И тут он, сунув мне «Известия», полез в сервант, где у него стояли книги. Вытащив из второго ряда какую-то малоприметную брошюрку, он раскрыл ее на известной только ему странице и достал часть А тридцать первого тиража «Спортлото», того самого, результаты которого были опубликованы в газете, находившейся у меня в руках. Все точно: маленький клочок бумаги стоил двадцать тысяч... Мне не хотелось выпускать его из рук, но и Корзуну не терпелось заполучить его обратно. Пришлось отдать. Но в брошюру на этот раз он класть не стал, а засунул в ящик стола.
«Да, такое не грех отметить», — сказал я.
Он принял мои слова за намек и тут же налил по полстакана.
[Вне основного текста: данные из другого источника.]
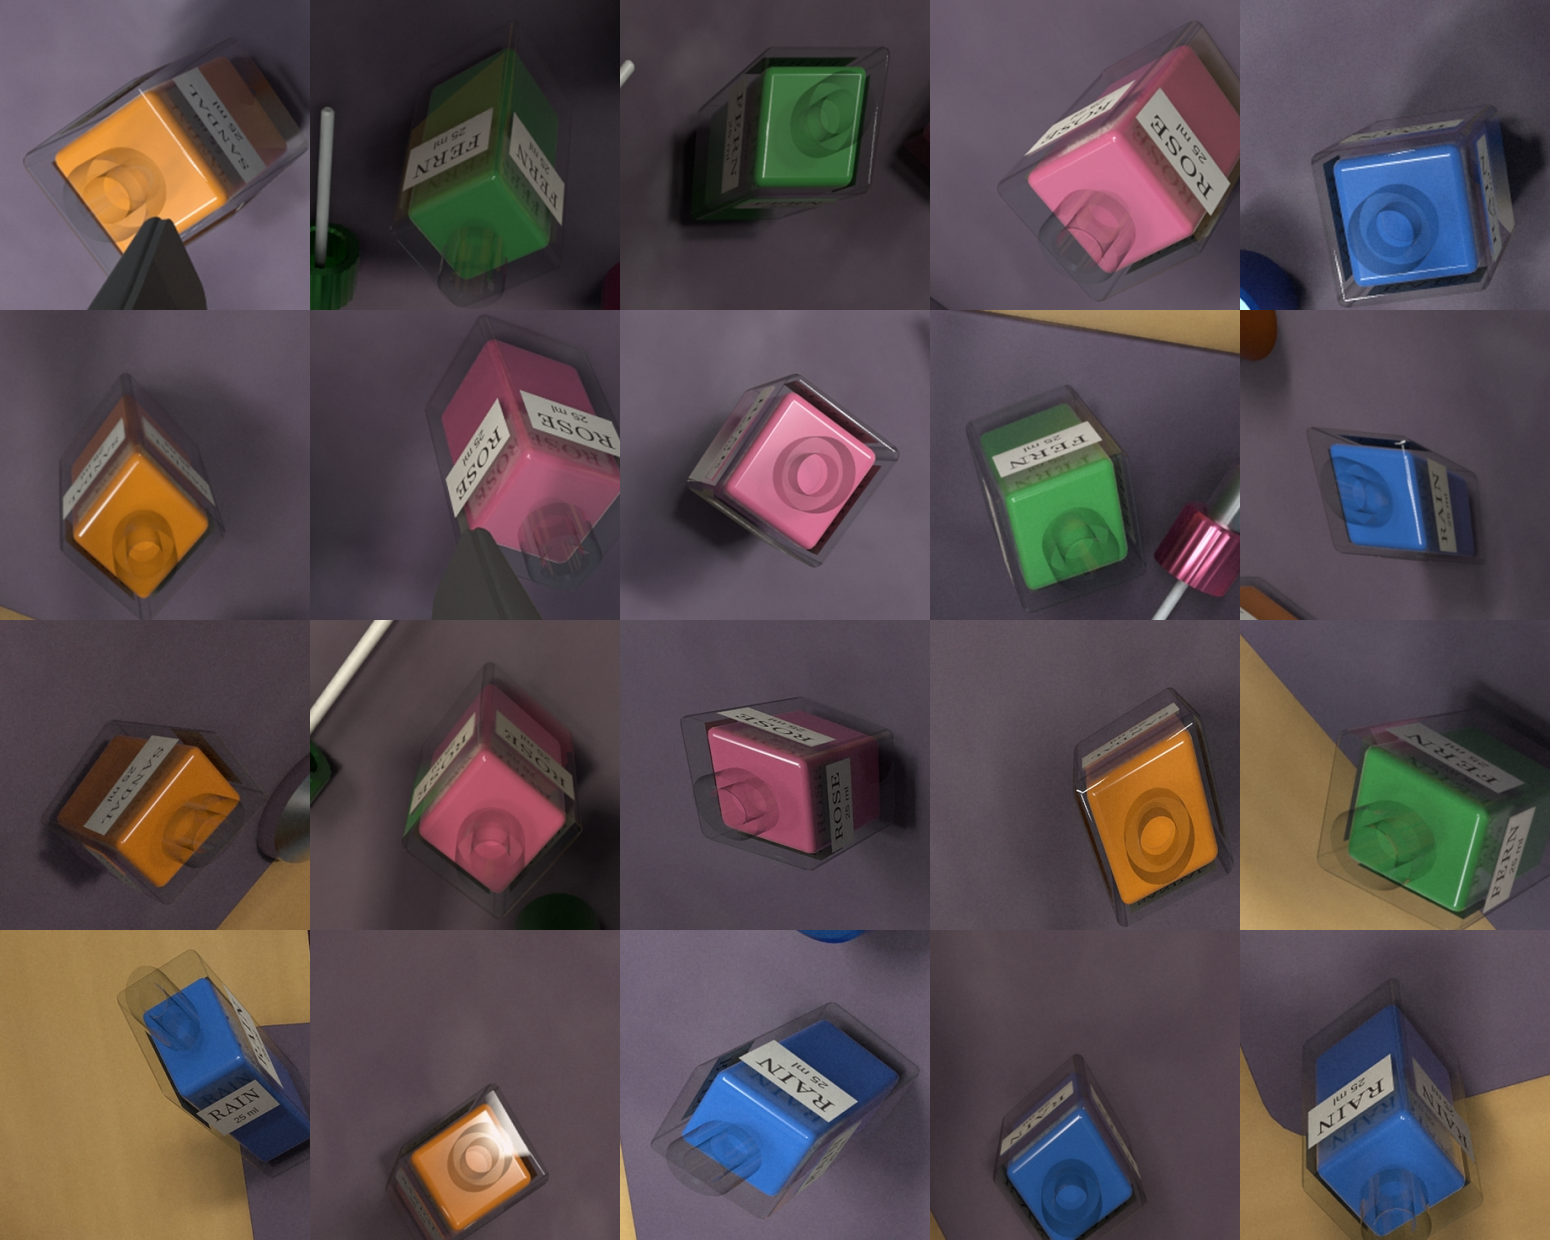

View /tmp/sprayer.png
Мы пили, не закусывая и оба быстро опьянели. Особенно он. У меня уже отпала надобность придумывать причину прихода — ему она была не нужна. Он вдруг стал разговорчивым, принялся рассказывать, в каких странах побывал, а у меня в голове засело занозой: ну зачем ему деньги? Он и так обеспечен, семьи нет, путешествовать не собирается — всего навидался... А тут вот всю жизнь ишачил, а что к финалу? За границу так и не смог съездить, в отпуск всегда выбирал, что подешевле (это сейчас один, а семья ведь была). Мне бы эти двадцать тысяч! Уж я бы развернулся! Бабу молодую бы нашел, на курортах бы порезвился, за границу бы съездил...
Я уже почти не слышал, о чем он там мне поет. А он полез опять в сервант, альбом, что ли, какой доставать. Вижу, качается, думаю, столкнет сейчас что-нибудь, потом объясняйся по трезвости. И точно, толкнул он сервант, тот качнулся, а у него там на верхотуре статуэтка чугунная, каслинское литье, бюстик какой-то, не разберу издалека., но вижу в шляпе круглой и при бородке. Так вот качнулась эта статуэтка, я вскочил, подхватил, а она хоть и невелика на вид, а весу килограмма два с лишним. Ну, как гиря! Но, когда пальцы шею-то обхватили, лег этот бюстик в руке так удобно, так прочно. А Корзун забыл, что и хотел мне показать. К столу опять сел и, смотрю, уже выключился. Думаю, пойду. А двадцать тысяч? Исчезнет карточка, он же на меня покажет. Если что и заспит, то мой-то приход все равно в памяти останется. Надо, думаю, взять, завтра в случае чего объясню. И стал потихоньку ящик выдвигать, куда он положил часть А. Но он почти лежит на этом ящике, его надо слегка отодвинуть. Но только я попытался это сделать, как он, и не спал будто, схватил меня за руку. «А, так ты обокрасть меня пришел!» Схватил меня за левую руку, в правой я держал чугунный бюстик. И когда он стал приподниматься со своего кресла, я этим бюстиком ударил его в висок...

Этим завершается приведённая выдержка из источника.